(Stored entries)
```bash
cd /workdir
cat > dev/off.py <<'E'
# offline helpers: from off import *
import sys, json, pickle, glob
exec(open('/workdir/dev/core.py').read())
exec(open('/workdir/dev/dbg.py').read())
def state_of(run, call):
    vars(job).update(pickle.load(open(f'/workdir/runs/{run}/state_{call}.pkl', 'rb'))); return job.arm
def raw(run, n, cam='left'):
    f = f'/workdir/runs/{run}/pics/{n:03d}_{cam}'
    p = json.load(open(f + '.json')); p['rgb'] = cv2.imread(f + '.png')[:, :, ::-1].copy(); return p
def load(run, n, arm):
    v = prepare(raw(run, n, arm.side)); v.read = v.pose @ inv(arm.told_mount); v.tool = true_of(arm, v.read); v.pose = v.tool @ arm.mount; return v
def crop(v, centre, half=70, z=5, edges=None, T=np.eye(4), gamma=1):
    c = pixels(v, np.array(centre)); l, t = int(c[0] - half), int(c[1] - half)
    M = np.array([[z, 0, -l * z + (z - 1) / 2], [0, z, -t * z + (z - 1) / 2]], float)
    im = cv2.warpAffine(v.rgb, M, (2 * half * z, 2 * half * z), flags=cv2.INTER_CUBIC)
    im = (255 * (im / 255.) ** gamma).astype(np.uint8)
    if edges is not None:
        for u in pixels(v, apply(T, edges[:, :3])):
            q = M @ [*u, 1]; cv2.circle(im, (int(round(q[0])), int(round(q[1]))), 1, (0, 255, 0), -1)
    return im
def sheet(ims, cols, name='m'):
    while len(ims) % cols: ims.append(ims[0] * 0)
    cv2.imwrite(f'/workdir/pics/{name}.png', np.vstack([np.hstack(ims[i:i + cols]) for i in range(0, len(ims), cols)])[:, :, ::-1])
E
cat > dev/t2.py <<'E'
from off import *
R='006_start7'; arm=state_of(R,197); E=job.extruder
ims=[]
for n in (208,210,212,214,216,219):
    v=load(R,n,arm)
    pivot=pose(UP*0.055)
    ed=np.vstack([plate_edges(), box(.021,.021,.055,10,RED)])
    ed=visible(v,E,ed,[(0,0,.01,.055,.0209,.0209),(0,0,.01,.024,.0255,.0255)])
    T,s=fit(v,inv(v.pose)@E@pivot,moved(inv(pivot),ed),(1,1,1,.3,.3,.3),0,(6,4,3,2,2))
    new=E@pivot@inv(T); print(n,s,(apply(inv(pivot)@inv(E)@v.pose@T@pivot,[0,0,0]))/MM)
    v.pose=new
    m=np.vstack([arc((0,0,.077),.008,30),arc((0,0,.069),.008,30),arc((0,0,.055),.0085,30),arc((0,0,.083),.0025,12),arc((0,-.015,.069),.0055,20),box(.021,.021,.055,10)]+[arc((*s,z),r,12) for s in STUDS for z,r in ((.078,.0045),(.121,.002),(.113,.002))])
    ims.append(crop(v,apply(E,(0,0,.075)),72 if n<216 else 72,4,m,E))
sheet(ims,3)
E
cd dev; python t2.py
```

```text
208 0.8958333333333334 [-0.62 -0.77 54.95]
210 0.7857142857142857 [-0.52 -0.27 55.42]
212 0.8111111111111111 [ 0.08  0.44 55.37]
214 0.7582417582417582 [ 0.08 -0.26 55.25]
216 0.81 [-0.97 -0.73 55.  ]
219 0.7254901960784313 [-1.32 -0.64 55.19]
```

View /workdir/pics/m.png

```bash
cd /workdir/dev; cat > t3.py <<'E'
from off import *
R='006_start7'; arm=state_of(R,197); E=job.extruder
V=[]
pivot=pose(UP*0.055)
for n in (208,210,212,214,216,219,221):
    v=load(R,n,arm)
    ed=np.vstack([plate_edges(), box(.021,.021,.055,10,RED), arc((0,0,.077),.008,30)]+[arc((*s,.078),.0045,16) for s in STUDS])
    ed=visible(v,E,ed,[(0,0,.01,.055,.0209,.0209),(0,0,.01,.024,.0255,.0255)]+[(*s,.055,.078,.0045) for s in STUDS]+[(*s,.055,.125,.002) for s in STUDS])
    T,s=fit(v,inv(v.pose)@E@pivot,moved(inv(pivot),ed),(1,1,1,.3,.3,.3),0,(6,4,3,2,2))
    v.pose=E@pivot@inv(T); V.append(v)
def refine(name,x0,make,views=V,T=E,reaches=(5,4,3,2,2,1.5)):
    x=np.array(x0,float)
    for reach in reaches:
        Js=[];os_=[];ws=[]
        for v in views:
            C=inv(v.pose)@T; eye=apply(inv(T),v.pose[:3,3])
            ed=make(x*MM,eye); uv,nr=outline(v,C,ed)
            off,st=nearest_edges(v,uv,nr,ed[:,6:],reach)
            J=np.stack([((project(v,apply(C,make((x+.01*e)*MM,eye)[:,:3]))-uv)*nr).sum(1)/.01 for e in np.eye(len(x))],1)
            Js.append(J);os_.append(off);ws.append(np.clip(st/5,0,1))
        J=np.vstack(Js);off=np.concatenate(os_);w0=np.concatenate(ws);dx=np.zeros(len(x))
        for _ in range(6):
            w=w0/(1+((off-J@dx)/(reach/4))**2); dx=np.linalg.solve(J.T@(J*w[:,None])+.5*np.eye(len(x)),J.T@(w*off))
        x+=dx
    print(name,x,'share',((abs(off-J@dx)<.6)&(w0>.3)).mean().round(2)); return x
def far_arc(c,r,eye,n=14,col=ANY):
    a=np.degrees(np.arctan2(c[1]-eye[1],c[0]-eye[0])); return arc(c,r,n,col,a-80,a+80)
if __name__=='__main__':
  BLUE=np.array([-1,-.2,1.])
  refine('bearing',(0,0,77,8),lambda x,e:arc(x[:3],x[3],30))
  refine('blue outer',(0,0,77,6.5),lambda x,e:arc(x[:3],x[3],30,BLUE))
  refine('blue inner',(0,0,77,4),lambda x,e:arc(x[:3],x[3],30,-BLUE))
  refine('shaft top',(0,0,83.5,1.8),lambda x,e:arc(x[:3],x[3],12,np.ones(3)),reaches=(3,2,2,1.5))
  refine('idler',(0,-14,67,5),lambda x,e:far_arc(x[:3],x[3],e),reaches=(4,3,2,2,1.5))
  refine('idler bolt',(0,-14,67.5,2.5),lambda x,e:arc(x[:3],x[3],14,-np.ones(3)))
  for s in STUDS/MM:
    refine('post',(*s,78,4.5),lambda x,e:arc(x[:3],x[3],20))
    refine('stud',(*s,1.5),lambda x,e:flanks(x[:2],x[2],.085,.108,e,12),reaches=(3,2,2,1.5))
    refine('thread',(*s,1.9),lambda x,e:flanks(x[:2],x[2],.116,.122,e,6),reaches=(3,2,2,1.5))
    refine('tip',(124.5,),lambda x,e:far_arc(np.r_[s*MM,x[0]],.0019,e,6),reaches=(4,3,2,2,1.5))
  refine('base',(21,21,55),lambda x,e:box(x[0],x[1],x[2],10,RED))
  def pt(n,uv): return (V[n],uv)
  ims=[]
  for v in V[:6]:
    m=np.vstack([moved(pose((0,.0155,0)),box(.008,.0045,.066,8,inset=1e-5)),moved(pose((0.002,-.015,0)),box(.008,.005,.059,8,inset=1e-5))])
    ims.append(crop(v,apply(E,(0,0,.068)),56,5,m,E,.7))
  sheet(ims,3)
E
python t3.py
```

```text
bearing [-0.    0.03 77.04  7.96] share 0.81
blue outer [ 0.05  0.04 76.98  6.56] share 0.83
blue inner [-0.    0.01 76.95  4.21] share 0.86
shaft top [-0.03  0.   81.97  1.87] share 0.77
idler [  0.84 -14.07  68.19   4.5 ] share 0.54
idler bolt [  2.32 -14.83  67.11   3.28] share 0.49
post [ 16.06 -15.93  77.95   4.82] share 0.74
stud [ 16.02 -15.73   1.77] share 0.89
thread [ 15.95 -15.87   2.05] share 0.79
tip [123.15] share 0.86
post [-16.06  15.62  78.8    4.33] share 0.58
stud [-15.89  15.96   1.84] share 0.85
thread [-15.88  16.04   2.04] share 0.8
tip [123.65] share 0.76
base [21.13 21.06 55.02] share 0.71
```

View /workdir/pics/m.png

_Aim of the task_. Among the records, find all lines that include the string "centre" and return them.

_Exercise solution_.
def crop(v, centre, half=70, z=5, edges=None, T=np.eye(4), gamma=1):
    c = pixels(v, np.array(centre)); l, t = int(c[0] - half), int(c[1] - half)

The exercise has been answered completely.